The company’s Cymerus stem cell production technology enables large-scale, low-cost stem cell production
Australian stem cell and regenerative medicine company Cynata Therapeutics claims to have achieved a breakthrough in the manufacture of stem cells and is now set to scale up manufacturing of its mesenchymal stem cells (MSCs) for therapeutic use.
The company’s leading platform technology – a stem cell manufacturing process known as Cymerus – has now been successfully validated at a biomanufacturing site at Waisman Biomanufacturing in Madison, Wisconsin, US.
Cynata has confirmed that this state-of the-art stem cell manufacturing process is capable of producing MSCs for therapeutic application, consistently, efficiently and economically, in a Good Manufacturing Practice (GMP) production environment.
The Cymerus process uses an effectively limitless starting material – a bank of induced pluripotent stem cells (iPSCs) – and a patent-protected process to derive MSCs for commercial use. This is said to be a world-first breakthrough that sets Cymerus apart from all existing methods of MSC production, which require a continuous supply of new tissue donations.

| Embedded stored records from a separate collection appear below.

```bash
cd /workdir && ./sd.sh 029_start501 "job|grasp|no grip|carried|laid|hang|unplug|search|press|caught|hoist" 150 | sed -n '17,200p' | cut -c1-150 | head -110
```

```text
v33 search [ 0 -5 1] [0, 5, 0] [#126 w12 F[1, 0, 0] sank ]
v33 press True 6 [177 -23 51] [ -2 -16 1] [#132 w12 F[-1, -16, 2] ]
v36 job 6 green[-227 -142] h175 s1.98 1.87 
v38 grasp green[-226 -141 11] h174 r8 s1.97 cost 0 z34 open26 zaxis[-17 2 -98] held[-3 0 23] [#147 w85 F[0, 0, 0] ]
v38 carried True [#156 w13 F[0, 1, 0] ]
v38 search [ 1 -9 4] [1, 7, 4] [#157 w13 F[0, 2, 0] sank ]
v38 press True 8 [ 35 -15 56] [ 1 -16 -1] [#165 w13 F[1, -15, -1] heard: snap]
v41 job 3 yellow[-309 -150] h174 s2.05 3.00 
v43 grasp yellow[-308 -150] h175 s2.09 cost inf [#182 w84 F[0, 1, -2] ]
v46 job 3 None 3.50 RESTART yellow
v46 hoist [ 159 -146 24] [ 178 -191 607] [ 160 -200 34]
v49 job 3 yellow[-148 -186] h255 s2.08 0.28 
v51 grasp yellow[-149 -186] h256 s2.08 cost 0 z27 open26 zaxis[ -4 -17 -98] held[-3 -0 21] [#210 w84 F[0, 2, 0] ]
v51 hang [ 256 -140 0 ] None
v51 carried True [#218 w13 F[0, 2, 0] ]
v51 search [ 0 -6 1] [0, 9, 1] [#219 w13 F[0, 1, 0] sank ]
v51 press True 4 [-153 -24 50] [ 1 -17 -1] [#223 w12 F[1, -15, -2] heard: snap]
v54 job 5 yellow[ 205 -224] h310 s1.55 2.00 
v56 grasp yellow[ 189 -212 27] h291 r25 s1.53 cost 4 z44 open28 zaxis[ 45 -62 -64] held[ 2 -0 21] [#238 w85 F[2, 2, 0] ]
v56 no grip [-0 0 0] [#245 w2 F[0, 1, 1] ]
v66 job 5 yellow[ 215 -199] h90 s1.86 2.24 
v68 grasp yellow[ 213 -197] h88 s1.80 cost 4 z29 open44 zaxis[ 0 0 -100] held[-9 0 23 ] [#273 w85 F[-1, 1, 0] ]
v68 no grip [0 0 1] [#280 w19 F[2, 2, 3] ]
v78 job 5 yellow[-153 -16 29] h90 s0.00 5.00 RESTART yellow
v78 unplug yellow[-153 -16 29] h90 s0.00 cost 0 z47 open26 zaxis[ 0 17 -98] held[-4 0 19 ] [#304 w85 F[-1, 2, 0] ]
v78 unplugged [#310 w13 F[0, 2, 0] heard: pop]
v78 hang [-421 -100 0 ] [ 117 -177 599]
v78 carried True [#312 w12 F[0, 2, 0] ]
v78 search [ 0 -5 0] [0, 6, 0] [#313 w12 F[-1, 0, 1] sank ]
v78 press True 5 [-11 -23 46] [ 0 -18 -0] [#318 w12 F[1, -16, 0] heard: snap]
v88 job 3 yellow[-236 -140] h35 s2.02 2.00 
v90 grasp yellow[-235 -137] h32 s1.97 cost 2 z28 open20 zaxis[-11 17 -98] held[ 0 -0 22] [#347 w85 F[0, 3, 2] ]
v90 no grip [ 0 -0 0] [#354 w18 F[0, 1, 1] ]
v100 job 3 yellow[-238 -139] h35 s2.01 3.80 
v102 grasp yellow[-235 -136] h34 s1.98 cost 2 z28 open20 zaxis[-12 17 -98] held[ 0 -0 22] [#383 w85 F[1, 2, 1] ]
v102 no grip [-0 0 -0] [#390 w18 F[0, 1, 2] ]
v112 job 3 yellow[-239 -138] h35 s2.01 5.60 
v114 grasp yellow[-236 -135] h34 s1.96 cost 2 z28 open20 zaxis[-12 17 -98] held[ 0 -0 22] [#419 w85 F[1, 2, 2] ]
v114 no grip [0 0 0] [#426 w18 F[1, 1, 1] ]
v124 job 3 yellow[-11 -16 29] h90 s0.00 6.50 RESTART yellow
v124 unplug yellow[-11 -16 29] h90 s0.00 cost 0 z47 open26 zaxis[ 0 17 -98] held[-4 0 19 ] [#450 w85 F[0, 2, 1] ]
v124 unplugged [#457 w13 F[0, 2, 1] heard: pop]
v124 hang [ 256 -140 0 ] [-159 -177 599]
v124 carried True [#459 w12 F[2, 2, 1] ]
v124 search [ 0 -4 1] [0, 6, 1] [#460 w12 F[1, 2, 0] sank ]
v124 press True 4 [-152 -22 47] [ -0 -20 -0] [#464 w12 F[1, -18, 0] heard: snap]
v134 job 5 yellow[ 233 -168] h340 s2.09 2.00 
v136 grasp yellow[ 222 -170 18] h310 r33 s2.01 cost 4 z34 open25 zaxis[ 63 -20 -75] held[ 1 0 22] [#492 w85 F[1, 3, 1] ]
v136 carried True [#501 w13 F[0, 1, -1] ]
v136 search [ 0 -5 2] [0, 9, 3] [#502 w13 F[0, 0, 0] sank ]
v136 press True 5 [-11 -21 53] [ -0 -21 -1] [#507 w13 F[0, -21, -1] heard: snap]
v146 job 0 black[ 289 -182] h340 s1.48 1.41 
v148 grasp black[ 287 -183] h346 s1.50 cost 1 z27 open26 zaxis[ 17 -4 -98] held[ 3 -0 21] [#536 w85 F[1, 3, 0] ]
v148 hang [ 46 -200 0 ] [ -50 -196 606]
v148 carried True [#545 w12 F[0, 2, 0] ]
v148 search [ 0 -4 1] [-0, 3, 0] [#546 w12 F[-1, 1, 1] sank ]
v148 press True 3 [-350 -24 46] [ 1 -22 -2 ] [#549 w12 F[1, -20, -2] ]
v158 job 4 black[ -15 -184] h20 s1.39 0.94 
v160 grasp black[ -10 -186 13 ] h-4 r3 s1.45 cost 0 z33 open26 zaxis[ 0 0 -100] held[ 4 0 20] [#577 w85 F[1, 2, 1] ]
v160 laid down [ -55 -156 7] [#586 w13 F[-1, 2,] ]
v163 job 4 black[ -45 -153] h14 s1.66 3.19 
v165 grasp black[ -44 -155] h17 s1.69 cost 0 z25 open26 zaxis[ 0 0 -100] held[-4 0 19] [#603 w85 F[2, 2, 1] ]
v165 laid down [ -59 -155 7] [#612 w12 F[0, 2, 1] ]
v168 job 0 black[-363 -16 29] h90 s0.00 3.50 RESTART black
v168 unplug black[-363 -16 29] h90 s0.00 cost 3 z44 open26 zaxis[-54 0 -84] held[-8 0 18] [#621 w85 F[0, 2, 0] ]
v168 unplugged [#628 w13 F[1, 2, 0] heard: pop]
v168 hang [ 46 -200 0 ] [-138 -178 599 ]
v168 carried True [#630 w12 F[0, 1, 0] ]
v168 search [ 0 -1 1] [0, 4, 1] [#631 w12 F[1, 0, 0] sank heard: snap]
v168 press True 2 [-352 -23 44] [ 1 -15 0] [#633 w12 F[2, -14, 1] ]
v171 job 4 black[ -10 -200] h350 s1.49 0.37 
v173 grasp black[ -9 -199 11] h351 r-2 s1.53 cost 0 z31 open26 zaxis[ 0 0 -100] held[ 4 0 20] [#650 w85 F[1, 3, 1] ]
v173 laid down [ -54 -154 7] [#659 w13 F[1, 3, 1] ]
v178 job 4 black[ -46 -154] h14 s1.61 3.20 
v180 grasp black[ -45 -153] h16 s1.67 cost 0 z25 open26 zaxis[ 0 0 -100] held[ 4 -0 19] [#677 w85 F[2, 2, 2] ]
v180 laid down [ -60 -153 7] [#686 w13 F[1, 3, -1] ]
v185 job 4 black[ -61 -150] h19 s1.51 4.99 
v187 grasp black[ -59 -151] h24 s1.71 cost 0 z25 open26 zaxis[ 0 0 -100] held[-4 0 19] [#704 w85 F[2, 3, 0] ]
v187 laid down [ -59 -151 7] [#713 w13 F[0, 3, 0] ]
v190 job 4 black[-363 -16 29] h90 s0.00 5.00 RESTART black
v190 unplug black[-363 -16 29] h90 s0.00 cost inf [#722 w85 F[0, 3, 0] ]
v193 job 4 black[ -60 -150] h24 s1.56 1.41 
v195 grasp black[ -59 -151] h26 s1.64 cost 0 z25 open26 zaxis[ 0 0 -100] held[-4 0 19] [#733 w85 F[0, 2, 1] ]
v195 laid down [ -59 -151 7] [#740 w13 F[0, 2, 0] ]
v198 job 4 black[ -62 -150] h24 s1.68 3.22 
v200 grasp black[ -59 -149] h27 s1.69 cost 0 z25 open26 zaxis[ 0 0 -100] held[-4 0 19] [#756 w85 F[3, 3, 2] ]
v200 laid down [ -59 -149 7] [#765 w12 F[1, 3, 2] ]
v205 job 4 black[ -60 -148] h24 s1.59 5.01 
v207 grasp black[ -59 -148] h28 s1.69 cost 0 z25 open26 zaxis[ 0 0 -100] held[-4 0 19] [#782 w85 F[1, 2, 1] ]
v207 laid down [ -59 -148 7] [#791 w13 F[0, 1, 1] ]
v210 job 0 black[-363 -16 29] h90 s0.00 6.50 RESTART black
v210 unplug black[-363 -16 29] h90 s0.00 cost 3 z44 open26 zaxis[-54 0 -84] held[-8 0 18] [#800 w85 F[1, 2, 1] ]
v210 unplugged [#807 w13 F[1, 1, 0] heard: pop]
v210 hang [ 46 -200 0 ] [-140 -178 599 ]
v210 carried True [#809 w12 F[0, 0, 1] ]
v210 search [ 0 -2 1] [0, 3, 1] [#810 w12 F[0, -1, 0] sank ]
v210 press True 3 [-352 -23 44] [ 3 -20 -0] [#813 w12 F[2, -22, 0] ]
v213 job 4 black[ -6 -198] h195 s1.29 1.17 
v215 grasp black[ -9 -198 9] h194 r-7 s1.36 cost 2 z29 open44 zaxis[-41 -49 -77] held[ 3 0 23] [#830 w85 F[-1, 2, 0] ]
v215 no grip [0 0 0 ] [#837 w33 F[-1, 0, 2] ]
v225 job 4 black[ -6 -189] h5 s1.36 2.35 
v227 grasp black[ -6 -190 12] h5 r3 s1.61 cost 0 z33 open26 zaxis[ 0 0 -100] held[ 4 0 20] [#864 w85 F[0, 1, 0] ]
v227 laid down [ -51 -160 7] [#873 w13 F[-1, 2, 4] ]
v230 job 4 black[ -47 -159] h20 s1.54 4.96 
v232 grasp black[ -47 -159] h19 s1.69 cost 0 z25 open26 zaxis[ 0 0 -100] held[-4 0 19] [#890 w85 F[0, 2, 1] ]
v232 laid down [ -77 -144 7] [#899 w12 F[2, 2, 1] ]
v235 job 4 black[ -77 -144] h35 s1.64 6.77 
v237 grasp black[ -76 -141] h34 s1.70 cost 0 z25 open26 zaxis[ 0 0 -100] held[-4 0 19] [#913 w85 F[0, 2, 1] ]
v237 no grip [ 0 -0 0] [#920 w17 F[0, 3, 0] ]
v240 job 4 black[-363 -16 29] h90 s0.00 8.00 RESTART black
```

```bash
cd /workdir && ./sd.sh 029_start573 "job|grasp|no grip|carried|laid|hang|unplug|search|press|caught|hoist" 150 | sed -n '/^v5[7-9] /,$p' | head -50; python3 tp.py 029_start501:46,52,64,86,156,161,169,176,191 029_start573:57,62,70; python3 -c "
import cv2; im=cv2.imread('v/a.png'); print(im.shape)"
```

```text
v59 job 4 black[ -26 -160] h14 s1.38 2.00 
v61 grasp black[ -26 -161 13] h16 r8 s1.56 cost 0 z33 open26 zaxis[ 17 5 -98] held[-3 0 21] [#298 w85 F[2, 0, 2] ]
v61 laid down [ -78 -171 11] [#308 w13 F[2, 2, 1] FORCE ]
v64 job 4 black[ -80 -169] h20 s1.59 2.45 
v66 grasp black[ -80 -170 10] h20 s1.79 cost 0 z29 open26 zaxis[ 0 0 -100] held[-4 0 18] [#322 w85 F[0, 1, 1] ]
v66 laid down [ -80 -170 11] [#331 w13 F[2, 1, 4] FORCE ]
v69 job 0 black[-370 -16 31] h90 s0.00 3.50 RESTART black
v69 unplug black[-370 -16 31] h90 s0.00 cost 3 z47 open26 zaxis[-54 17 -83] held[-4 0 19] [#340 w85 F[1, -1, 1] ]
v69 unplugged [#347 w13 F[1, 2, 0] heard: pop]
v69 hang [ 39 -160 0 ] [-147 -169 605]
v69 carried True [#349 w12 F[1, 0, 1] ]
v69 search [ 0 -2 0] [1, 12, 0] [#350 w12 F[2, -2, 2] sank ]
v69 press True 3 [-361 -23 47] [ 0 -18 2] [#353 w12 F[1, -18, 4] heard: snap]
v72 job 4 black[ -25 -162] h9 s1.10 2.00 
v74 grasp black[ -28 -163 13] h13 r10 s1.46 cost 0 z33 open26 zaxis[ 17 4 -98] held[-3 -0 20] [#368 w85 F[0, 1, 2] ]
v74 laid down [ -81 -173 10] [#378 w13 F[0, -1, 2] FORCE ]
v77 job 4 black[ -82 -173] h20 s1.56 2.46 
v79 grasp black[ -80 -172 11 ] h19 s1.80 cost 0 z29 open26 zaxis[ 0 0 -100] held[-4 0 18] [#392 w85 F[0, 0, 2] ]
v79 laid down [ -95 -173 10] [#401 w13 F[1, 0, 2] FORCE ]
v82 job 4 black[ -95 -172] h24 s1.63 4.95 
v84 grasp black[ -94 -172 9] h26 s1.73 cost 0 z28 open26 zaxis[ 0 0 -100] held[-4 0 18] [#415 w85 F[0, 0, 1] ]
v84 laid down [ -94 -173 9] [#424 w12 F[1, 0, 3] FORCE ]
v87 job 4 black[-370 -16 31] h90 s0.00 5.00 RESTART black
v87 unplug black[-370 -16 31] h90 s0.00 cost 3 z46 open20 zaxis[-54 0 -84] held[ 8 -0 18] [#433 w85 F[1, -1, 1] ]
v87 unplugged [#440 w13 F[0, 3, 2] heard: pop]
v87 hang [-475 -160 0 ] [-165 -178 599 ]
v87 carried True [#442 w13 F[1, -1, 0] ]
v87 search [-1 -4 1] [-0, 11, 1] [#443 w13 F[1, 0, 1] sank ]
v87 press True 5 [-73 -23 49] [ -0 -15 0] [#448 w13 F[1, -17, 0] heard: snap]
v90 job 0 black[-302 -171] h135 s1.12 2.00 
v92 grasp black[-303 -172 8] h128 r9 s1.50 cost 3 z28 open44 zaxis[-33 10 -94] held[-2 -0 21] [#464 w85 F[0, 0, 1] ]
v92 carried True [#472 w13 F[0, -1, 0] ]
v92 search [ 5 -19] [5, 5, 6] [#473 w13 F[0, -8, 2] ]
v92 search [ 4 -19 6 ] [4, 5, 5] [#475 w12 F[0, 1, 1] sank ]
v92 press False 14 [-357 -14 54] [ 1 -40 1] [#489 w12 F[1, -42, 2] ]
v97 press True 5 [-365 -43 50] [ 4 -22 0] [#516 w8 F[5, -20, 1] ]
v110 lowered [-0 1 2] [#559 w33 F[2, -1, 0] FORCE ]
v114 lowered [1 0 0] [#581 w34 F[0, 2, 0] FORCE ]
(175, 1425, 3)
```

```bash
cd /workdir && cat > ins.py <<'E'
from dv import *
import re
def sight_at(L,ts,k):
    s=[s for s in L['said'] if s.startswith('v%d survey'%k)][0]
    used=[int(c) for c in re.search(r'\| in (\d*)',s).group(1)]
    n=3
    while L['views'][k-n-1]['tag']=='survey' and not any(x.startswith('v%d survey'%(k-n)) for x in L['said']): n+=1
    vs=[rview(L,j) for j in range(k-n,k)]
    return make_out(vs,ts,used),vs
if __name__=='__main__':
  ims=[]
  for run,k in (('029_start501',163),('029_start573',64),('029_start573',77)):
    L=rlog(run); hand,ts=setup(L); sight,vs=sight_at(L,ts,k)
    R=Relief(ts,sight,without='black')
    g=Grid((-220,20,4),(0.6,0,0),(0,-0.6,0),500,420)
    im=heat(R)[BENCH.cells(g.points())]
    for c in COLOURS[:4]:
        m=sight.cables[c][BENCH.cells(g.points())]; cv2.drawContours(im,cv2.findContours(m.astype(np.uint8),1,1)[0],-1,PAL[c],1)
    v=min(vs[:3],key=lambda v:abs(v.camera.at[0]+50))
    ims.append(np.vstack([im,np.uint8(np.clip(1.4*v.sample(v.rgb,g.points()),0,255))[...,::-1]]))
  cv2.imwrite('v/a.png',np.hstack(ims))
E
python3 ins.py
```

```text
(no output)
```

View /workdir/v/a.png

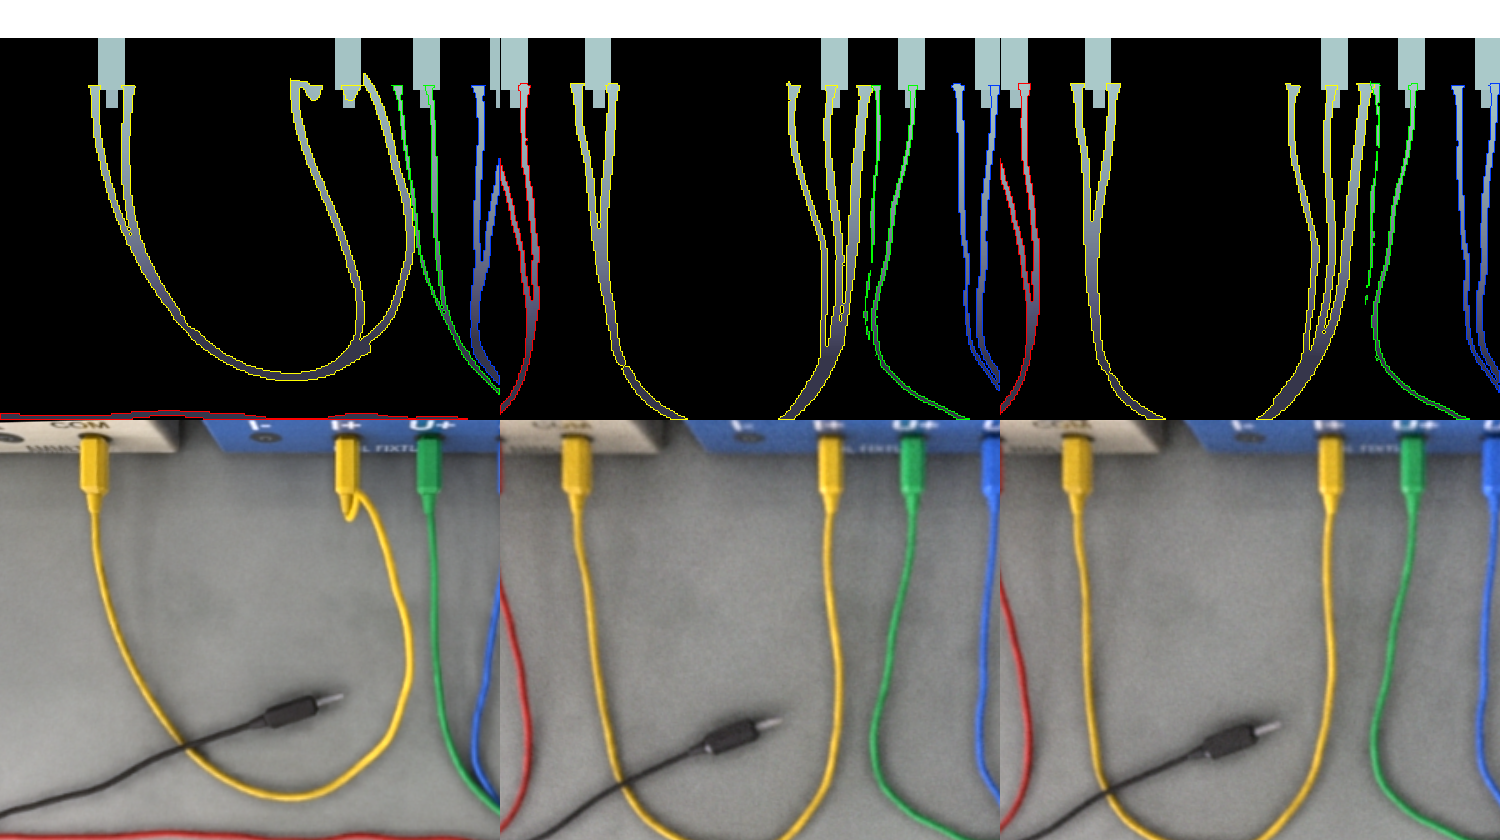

Cynata expects to be able to produce all of the MSCs it will ever need from a single iPSC bank, derived from a single blood donation.
The company will now move to manufacture its GMP-grade Cymerus MSC product and expedite its clinical trial and collaboration programmes.
A Phase I human clinical trial of the Cymerus stem cell technology is currently in planning stage, with discussions underway with regulatory authorities to ascertain and clarify the likely regulatory path for this therapeutic product. The proposed clinical study is intended to examine the impact of these manufactured cells on patients affected by graft-versus-host disease (GvHD).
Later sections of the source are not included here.